Will it ever be right to mess with a mince pie?

 

This year the mince pies hit the supermarket shelves earlier than ever before. These tasty little pastries seem to have a five month season and mince pie addicts only face Cold Turkey in high summer. So when wandering around Waitrose in early November the mince pies took centre stage especially as a pack of Heston from Waitrose Puff Pastry Mince Pies with Pine Sugar Dusting had been marked down to 99p. Some bargains reach out and grab you by the throat, this packet had been reduced from £3.29 a figure that valued Heston’s mince pies at over 50p each. Time to try the professor’s mince pies and very cheaply.

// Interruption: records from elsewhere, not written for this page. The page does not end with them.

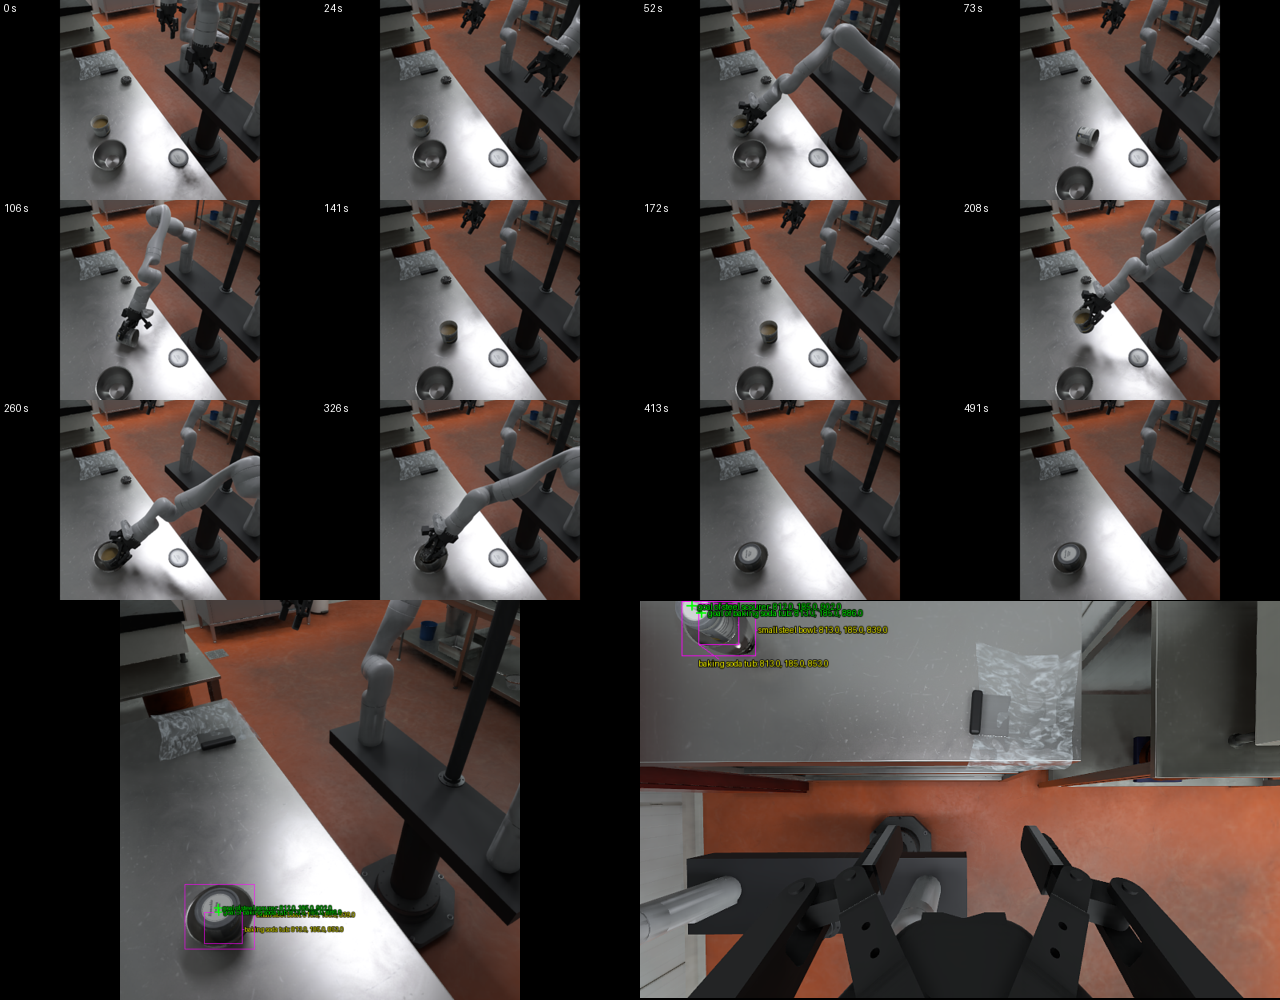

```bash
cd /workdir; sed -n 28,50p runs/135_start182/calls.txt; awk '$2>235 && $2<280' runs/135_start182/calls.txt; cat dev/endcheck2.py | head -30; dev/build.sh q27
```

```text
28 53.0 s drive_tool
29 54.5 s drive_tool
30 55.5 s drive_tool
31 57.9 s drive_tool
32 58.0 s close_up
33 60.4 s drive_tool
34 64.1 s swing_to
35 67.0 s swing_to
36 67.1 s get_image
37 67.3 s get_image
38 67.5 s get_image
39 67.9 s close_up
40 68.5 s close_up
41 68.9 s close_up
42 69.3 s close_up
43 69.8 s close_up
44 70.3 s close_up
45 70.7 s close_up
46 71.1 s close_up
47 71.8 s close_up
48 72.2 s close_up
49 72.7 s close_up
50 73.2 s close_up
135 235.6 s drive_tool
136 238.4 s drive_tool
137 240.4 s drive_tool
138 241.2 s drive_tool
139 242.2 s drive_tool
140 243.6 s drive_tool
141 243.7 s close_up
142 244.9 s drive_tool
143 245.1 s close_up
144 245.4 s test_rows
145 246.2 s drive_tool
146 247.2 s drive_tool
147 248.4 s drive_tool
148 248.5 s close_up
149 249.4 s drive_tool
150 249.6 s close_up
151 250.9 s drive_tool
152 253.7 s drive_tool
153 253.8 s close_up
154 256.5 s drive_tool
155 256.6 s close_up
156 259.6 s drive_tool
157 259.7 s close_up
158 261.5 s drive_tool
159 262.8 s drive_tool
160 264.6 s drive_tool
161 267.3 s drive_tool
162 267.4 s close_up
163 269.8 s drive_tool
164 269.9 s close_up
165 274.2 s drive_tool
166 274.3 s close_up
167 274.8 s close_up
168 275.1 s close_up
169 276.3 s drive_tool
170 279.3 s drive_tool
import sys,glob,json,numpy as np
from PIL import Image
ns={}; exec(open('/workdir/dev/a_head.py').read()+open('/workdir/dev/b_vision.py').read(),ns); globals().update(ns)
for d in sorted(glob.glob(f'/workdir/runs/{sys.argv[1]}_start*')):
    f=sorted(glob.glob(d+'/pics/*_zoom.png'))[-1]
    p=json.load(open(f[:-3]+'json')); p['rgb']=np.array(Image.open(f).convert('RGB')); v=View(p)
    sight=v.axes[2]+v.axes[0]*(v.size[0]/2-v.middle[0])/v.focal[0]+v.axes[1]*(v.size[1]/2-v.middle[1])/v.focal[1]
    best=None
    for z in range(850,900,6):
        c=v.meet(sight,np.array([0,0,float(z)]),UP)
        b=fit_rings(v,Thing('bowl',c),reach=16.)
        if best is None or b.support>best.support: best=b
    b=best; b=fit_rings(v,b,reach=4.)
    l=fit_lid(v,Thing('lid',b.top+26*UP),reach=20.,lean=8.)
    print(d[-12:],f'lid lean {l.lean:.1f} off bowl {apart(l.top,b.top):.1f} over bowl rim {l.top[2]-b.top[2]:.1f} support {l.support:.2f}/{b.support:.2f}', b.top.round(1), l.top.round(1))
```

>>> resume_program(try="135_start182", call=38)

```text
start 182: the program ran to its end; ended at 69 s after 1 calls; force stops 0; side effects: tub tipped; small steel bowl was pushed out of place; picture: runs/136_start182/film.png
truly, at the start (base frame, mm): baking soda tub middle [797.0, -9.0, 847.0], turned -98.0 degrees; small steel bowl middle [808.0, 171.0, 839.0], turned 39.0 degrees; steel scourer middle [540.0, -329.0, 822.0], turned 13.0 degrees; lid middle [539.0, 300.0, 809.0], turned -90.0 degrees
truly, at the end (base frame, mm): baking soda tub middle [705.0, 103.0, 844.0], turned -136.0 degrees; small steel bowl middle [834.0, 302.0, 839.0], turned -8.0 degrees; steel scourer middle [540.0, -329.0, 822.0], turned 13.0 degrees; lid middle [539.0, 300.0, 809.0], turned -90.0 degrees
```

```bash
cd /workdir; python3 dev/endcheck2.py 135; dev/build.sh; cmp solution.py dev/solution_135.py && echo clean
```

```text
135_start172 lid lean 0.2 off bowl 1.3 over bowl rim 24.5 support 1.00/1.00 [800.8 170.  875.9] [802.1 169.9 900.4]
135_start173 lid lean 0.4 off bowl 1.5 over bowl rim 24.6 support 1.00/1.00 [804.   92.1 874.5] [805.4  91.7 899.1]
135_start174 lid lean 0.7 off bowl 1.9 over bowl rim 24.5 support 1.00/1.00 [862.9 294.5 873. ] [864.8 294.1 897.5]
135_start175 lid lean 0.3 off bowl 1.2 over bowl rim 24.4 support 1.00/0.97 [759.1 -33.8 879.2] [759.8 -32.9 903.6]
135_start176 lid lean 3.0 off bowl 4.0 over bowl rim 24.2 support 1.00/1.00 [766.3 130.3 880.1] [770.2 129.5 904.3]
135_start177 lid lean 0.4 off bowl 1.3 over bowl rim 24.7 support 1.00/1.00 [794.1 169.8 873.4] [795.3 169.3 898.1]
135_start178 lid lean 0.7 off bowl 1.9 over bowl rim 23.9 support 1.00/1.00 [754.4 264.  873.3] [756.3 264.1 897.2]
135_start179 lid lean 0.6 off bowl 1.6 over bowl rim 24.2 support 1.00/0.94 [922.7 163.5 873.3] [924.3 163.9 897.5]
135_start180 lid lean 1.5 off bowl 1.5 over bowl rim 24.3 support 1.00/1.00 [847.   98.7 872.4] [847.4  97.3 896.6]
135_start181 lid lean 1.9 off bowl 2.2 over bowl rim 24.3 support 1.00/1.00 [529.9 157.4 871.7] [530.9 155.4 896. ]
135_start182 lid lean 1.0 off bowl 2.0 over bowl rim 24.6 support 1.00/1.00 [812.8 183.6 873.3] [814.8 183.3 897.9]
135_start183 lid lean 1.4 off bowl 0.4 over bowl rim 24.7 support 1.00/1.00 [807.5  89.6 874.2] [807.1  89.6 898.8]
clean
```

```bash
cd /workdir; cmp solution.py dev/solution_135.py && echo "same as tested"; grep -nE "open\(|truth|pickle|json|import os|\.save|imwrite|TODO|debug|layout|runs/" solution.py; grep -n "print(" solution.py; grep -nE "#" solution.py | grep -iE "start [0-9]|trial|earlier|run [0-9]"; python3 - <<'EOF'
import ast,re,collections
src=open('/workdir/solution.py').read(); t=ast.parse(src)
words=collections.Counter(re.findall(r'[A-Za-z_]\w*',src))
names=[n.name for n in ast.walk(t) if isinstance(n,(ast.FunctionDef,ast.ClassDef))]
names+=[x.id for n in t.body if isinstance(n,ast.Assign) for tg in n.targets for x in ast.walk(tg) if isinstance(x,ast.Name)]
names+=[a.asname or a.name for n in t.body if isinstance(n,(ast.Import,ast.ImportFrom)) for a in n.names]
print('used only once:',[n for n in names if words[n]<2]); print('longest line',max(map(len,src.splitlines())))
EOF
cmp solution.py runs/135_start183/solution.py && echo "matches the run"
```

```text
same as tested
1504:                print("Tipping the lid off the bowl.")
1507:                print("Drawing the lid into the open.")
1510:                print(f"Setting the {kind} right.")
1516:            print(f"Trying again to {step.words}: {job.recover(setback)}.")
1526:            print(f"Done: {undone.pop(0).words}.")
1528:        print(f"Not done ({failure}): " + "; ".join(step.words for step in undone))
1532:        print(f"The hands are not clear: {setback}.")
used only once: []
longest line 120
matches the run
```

These pies are made in Holland and look like squat sausage rolls. We rather missed the point by trying them cold, and also by not noticing that the “Pine Sugar Dusting” was in a separate envelope tucked into the box. Heston says: “My mince pies are delicious eaten warm from the oven and then sprinkled with pine sugar for a Christmas tree aroma”. But cold they are not much to brag about.

Mince pies should have short crust pastry made with greedy amounts of butter. As you bite into one of Heston’s square-ish mince pies it sticks to the roof of your mouth in frighteningly claggy fashion (Yes, I know it should have been warm. Yes, I know that you should always read the directions.) Tasting these pies brings back memories of a Motorway Service Station sausage roll and not in a good way. The filling was juicy and plentiful – which is  everything you could wish for in mincemeat. As a spooky testament to the power of suggestion one of my impromptu tasting panel claimed to enjoy the waft of pine sugar despite the fact that at this point we had not even found the stuff.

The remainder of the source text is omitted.